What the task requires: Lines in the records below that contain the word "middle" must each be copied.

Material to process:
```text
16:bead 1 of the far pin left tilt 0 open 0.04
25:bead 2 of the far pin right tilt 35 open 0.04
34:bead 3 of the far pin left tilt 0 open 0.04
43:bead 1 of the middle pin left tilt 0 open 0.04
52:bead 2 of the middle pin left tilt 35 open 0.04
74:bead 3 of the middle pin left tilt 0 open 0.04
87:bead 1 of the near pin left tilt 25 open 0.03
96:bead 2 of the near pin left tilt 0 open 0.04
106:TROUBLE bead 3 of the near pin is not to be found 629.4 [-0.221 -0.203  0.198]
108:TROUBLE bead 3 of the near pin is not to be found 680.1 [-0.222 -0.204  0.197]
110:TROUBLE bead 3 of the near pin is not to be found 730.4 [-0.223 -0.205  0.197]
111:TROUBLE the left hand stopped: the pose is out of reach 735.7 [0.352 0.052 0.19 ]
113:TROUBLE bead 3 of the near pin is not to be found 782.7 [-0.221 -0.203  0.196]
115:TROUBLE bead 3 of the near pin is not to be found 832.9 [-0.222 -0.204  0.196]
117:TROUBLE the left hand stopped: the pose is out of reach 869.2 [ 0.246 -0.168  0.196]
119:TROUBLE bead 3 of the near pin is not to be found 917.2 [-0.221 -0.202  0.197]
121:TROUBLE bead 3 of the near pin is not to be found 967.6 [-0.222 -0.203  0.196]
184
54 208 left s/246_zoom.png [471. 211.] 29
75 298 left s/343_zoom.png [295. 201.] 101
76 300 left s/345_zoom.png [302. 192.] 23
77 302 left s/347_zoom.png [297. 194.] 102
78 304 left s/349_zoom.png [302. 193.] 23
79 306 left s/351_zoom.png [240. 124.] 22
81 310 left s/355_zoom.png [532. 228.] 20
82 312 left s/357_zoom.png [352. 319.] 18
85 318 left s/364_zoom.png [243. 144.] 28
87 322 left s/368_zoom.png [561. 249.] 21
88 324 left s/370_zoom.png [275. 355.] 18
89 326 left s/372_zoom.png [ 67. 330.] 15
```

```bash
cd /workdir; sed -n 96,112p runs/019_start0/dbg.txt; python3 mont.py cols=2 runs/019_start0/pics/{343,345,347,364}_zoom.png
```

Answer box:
43:bead 1 of the middle pin left tilt 0 open 0.04
52:bead 2 of the middle pin left tilt 35 open 0.04
74:bead 3 of the middle pin left tilt 0 open 0.04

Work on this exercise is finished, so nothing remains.